It is important to note that the visitor count is a quantitative indicator (how many people passed), while face recognition operates as a percentage - that is, the proportion of people the system was able to correctly identify.
The main task is to fix the fact of the passage of manthrough a certain area.
• Fixes every intersection of the input/output line
• Does not require facial recognition
• Works no matter what the person looks like
• Provides high accuracy (usually 95— 98%)

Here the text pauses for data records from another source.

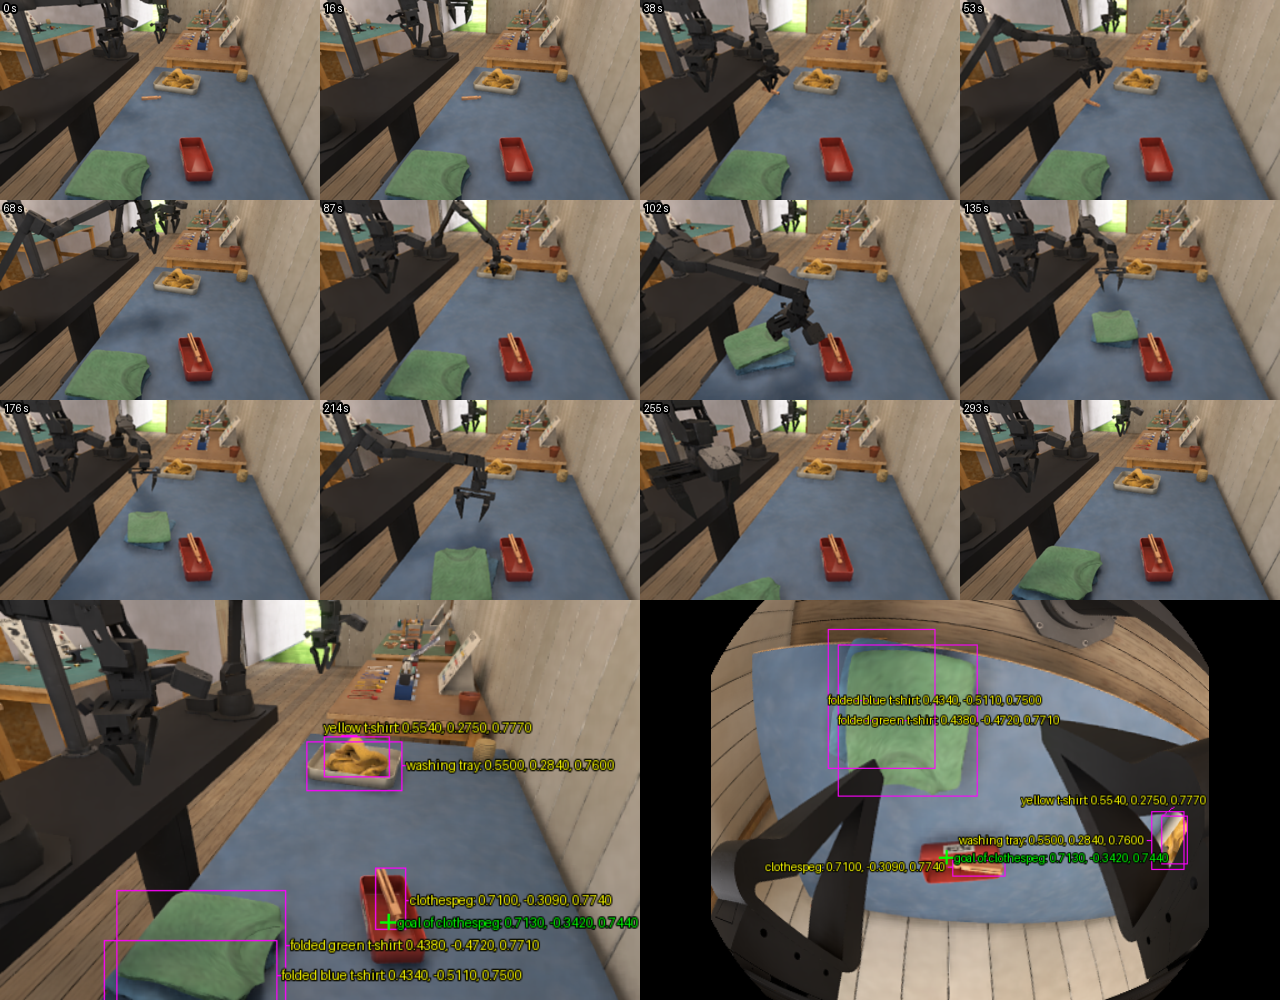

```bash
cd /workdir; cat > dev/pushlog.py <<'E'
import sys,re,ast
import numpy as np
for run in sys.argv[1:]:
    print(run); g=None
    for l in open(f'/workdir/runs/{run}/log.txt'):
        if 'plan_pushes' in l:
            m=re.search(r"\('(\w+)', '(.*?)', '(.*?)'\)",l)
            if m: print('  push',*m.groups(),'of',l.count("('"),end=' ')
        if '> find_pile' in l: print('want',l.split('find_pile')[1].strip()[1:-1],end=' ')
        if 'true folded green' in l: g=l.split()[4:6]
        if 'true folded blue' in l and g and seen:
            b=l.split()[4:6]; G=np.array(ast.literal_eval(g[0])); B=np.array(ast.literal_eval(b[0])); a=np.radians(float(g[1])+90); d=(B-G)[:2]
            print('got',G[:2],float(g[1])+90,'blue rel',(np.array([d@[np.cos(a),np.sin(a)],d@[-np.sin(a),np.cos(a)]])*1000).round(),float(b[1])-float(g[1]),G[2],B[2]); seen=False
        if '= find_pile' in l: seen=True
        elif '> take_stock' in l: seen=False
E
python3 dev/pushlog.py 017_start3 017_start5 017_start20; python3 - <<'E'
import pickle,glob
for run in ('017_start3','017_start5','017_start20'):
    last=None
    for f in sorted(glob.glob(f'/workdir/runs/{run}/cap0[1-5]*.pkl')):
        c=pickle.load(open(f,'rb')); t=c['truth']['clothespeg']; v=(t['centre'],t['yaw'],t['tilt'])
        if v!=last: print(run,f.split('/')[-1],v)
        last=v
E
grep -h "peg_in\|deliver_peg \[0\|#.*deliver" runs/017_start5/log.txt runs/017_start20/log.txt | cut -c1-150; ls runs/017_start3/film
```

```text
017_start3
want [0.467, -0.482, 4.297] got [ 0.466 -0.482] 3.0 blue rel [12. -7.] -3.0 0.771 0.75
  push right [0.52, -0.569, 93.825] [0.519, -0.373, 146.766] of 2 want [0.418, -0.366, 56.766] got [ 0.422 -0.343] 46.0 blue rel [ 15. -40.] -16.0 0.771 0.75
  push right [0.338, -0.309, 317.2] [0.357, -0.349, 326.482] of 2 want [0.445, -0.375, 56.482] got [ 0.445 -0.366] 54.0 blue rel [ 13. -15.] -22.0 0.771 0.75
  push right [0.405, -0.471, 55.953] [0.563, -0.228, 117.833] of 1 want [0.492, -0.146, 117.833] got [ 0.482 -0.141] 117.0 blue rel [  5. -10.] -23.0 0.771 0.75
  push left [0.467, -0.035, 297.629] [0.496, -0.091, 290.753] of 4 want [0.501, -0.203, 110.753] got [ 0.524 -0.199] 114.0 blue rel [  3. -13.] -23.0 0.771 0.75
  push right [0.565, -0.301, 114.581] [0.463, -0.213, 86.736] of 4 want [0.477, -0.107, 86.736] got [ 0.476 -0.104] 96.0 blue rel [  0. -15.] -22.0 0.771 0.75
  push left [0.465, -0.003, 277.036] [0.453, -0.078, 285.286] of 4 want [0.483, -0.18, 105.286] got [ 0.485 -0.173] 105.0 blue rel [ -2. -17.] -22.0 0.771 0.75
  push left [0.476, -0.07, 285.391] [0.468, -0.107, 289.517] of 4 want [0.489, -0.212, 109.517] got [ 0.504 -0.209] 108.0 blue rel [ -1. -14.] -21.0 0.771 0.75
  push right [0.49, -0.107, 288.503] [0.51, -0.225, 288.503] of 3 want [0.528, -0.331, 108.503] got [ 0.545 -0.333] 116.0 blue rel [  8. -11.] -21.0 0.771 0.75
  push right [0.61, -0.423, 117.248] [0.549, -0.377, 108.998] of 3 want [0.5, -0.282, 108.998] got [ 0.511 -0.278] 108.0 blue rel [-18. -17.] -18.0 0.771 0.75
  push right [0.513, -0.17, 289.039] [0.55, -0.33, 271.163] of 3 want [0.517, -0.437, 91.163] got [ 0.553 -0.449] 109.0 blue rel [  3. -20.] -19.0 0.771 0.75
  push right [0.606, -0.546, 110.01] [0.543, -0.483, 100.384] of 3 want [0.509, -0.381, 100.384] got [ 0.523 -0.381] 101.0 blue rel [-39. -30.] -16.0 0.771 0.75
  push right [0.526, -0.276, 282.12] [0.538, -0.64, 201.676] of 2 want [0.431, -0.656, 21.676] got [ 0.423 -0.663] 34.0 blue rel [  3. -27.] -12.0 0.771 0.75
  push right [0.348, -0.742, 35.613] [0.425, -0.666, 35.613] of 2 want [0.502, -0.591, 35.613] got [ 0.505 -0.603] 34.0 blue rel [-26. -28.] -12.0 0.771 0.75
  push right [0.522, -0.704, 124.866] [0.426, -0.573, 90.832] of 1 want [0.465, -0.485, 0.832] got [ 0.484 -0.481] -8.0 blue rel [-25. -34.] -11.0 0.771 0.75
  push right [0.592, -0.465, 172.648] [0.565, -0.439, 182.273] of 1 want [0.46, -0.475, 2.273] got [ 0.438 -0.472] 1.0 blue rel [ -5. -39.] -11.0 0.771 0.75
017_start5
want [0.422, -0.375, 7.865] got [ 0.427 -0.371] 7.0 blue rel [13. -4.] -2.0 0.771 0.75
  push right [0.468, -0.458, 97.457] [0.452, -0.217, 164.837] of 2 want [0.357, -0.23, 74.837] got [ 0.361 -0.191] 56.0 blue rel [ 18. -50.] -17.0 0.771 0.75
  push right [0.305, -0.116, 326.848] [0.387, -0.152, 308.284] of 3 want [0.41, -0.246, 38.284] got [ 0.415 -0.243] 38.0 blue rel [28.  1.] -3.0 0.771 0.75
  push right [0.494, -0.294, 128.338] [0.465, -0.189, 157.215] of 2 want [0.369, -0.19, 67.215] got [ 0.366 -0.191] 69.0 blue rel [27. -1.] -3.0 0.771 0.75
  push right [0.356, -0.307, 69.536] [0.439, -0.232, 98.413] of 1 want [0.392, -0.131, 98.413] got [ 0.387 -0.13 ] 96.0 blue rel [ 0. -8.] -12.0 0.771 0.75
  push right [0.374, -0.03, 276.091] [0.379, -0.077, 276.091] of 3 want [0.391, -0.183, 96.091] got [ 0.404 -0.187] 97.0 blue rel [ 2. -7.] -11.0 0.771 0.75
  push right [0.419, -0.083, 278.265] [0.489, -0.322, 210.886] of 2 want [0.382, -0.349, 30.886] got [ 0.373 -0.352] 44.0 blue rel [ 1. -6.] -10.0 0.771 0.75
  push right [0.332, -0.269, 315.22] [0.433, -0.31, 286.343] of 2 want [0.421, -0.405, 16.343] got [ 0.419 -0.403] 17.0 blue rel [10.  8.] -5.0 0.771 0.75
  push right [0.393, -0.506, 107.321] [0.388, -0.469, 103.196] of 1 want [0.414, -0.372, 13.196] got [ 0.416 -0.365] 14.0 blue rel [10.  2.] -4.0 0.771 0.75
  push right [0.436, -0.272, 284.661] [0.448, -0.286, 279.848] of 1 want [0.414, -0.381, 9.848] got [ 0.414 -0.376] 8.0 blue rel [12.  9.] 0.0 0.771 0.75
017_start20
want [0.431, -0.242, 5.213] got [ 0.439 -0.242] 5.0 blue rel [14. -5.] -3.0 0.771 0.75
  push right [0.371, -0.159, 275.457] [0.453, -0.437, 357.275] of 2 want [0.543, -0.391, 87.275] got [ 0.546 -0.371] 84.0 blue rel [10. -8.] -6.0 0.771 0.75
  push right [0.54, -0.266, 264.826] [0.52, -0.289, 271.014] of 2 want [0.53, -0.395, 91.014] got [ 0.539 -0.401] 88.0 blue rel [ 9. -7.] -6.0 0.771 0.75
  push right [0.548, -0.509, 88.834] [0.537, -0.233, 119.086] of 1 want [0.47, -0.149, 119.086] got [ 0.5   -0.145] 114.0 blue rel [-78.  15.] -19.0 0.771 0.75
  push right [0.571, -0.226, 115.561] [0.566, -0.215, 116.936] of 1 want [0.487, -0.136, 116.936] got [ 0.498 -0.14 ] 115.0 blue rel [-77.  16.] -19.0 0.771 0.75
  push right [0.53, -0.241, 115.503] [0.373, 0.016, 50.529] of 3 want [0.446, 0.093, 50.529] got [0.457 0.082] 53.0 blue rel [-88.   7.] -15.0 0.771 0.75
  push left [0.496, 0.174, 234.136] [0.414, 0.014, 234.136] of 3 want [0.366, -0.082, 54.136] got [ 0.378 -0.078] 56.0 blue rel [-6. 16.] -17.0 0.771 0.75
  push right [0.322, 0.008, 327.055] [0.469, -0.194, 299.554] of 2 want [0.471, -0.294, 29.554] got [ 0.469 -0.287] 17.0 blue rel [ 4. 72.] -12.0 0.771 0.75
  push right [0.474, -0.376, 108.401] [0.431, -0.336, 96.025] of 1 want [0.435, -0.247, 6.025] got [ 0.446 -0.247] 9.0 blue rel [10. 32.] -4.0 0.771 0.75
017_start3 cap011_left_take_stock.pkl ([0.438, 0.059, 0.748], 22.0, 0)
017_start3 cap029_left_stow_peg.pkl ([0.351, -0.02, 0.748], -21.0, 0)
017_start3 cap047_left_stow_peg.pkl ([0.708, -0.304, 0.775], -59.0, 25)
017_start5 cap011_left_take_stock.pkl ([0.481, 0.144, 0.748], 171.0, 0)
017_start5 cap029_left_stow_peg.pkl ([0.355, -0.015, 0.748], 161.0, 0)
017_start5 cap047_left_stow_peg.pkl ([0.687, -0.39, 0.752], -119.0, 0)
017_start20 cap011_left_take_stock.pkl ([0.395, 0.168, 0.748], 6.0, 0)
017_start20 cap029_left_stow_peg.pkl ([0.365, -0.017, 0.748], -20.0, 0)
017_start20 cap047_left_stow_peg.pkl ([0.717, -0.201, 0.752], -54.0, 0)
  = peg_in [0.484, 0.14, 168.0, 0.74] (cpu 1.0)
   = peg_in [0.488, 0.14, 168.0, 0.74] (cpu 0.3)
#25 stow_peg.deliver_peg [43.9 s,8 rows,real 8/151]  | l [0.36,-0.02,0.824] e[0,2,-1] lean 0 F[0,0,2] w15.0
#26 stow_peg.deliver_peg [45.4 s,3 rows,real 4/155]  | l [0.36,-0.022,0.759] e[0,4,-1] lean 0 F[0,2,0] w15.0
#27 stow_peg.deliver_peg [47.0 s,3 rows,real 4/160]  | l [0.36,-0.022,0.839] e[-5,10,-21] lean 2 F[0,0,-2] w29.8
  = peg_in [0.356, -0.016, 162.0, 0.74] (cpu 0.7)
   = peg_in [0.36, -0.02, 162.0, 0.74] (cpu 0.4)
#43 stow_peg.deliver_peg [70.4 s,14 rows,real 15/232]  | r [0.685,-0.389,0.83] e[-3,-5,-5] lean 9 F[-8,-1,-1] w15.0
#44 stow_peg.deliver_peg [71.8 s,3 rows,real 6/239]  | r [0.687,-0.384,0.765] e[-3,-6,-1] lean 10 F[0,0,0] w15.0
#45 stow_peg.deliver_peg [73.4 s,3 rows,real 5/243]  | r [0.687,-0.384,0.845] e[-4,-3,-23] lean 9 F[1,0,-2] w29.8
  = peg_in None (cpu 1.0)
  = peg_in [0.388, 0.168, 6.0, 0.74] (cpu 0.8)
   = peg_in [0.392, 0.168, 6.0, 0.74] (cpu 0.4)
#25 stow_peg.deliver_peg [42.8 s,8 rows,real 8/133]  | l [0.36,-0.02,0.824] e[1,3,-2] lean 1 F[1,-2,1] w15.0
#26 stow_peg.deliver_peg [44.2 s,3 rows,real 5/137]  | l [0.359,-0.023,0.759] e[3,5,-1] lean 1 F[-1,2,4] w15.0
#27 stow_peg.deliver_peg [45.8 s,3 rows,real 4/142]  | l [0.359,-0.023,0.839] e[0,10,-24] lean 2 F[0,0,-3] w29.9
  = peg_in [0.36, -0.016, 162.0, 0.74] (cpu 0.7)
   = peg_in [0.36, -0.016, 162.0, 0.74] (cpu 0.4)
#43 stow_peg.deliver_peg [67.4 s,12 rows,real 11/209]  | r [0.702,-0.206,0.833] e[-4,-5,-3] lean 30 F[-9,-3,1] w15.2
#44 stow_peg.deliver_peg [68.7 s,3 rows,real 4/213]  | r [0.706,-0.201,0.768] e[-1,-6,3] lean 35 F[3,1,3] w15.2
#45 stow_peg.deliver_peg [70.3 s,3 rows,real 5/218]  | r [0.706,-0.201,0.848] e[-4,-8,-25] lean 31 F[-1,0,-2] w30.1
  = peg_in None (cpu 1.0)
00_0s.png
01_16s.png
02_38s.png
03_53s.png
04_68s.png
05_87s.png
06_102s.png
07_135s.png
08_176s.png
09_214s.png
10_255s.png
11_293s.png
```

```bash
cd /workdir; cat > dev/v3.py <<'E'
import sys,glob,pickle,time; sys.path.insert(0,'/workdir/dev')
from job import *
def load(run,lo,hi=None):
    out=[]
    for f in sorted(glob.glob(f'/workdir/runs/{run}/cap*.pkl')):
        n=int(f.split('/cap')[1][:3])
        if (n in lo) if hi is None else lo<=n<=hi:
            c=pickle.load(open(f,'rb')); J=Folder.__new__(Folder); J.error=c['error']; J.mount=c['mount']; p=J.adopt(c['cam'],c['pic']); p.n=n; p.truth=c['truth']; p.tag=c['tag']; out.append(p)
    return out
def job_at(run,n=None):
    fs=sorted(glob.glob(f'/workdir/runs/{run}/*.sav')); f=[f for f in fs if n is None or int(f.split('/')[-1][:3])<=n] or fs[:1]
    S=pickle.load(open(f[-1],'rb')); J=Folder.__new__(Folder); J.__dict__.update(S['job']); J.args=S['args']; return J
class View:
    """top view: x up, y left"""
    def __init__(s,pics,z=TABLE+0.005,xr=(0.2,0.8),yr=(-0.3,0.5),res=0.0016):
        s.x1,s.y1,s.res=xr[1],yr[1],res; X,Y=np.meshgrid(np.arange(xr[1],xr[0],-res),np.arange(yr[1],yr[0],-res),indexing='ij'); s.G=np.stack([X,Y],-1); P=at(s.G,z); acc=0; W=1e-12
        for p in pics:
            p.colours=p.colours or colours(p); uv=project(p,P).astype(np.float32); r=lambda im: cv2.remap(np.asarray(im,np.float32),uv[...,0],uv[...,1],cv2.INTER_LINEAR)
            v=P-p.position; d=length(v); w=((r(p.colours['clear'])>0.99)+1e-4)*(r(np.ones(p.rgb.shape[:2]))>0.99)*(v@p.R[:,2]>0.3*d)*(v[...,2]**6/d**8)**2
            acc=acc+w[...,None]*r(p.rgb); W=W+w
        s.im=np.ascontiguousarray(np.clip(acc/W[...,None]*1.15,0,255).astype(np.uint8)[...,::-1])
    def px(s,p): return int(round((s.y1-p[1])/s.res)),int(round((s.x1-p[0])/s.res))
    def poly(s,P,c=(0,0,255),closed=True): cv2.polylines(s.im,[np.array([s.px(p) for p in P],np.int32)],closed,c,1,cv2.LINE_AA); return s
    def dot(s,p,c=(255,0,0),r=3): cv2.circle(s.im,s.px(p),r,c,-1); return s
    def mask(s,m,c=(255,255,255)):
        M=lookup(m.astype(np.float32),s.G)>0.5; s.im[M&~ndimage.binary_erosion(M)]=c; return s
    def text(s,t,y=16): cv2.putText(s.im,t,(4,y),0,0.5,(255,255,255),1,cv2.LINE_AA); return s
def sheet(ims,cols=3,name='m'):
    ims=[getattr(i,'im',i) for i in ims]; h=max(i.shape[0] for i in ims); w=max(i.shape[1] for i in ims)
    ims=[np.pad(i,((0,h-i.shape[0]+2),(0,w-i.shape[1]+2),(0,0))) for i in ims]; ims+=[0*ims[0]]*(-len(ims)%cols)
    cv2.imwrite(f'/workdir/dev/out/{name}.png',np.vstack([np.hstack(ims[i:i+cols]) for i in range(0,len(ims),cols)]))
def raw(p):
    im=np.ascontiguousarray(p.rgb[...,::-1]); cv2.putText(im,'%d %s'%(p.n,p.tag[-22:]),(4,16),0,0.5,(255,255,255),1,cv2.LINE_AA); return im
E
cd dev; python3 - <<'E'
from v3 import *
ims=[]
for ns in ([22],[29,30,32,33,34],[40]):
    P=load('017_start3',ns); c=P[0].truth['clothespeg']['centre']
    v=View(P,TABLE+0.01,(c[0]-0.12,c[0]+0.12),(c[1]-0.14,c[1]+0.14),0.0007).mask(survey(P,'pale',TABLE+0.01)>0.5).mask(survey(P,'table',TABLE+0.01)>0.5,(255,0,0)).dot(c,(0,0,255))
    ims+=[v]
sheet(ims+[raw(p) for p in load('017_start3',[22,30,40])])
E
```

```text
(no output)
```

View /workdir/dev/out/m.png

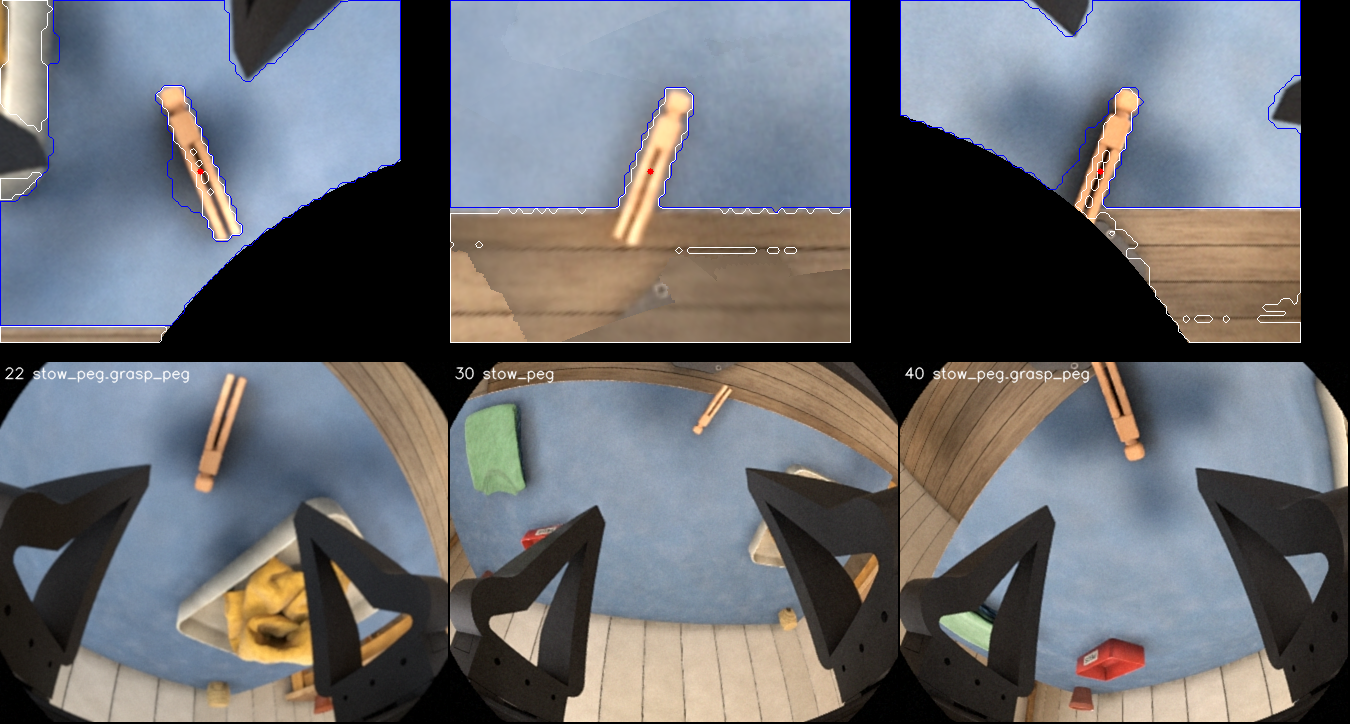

It is a tool to measure traffic: how many people came in, left, at what time there was a peak in attendance, etc.
The main task — analyze demographic characteristics, but only if the system was able to recognize faces qualitatively.
• Only works when the camera confidently finds the face
• Requires sufficient image quality
• Has limitations in real conditions
• Gives an estimate of age (e.g., with an accuracy of ±5 years in 67% of cases for people around 35 years old — i.e. within 30—40 years)

It is a tool for marketing analytics, not for accurately counting each person.
In real conditions, it is impossible to get 100% recognizable faces from 100% of visitors. And this is technically normal.
• Man looks down at phone
• Face turned sideways
• Face partially closed (hat, hood, scarf, hair)
• A person passes quickly
• Insufficient or uneven lighting

The counting system will record each pass.
The demographic analysis system is only those cases where the face was of sufficient quality for analysis.
In fact, the “rejection” mechanism works: part of the stream does not automatically fall into demographic statistics.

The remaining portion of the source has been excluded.